Ghost Town Poetry Open Mic at Cover to Cover Books Featuring Doug Marx and Katharine Salzmann Thursday, September 12, 2013

Ghost Town Poetry flyer September 12 2013

GHOST TOWN POETRY OPEN MIC

Hosted by Clark County Poet Laureate Christopher Luna

and Printed Matter Vancouver founder Toni Partington

 

September 12, 2013

7pm

Cover to Cover Books

6300 NE St. James Rd.,

Suite 104B

(St. James & Minnehaha)

Vancouver, WA

 

printedmattervancouver.com

christopherjluna@gmail.com

 

LGBTQ-friendly, all ages,

and uncensored since 2004

With our featured readers, Doug Marx and Katharine Salzmann:

 photo

Doug Marx’s poems have appeared in Harper’s, Willow Springs, The Columbia Review, Alaska Quarterly, and many other publications. His chapbook Sufficiency was an Oregon Book Award Finalist in Poetry. These days he’s a saloon singer, casino rat, and sole proprietor of Grampaw Dawg’s Daycare Center & Boot Camp for Babies, where he takes care of his grandchildren,

Mr. Mu Goes to the Mall

By Doug Marx

Wandering among the computers

Mr. Mu wonders

could he buy a surge protector

for his heart.

Rather, something in him wonders,

worries.

Barely awake this morning

he succumbs to a roadside plum

blossoming pink under a dry gray sky

and swoons,

light-headed as a dandelion gone to seed

for the evolutionary sake

of being plucked by a child and blown away.

 Salzmann head shot

Katharine Salzmann lives in Portland, OR. Her poems have appeared all over town and beyond, most recently in the online journals Slipstream and Salt River Review. Her two chapbooks, Hemopoiesis (1995, persian pony press) and Prayer Ceremony (2007, persian pony press), will be available for sale at the reading for $15 each.

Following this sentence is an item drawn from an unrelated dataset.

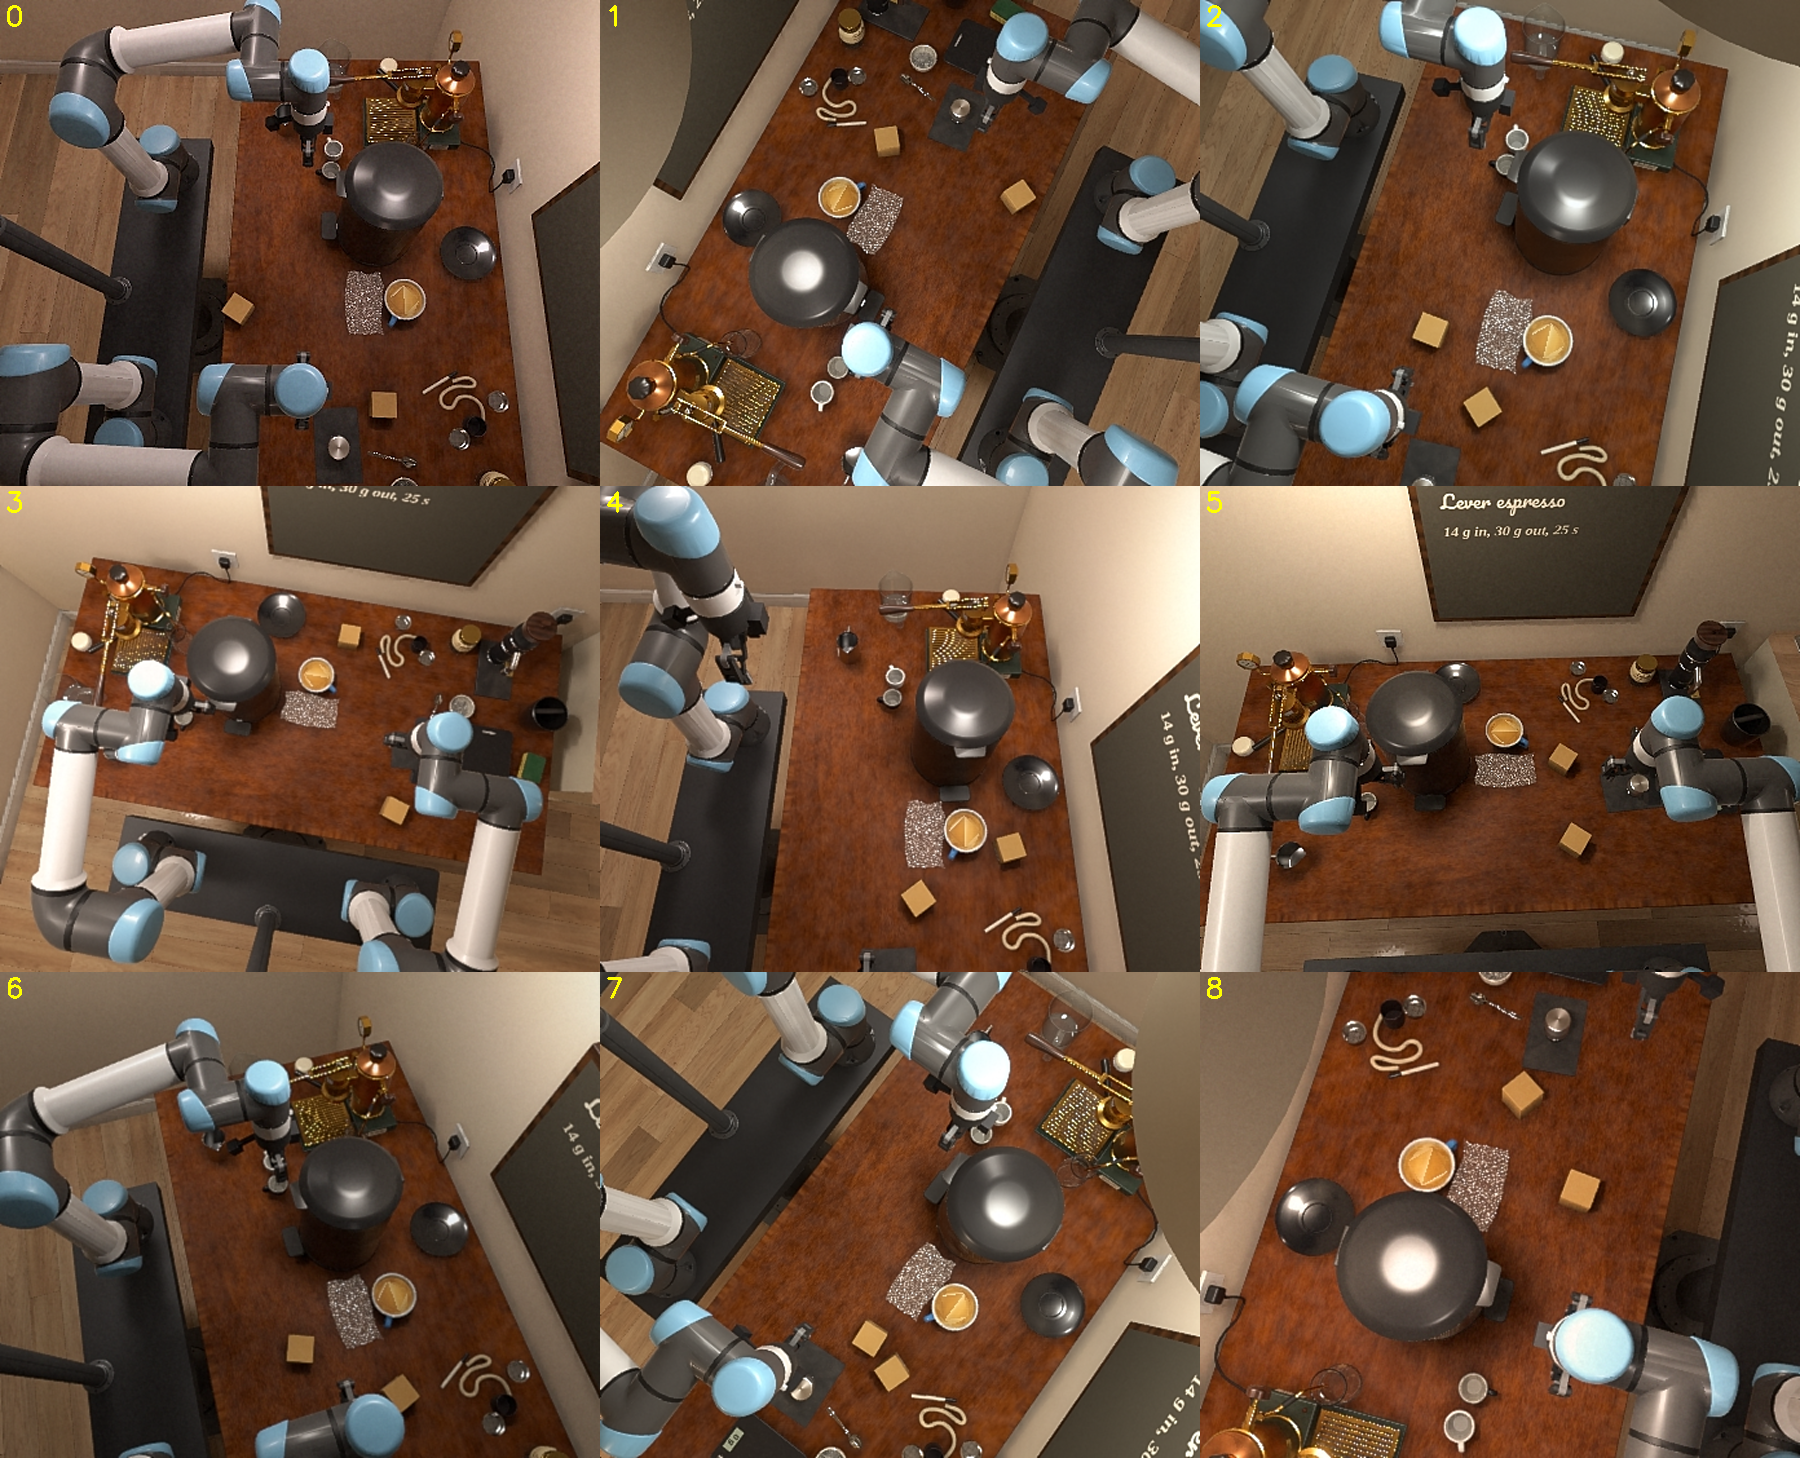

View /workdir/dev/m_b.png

According to the Oregonian: “Human limitation and the apparent schism between mind and matter are absent here . . . . Sensual, sensuous, refusing the either-or categories of Western rationality, this is a poet who apprehends the world in its wholeness, its gift, and gives it back in kind.”

Why

By Katharine Salzmann

So my hands don’t lose their soup

my ladle its dip

or my bones fold into their winged pockets

like a lowering tide. . .

So the endothelial multitude

that is my skin becomes

ferocious with light:

The tiger lily’s speckled cry

at the tip of its only stem.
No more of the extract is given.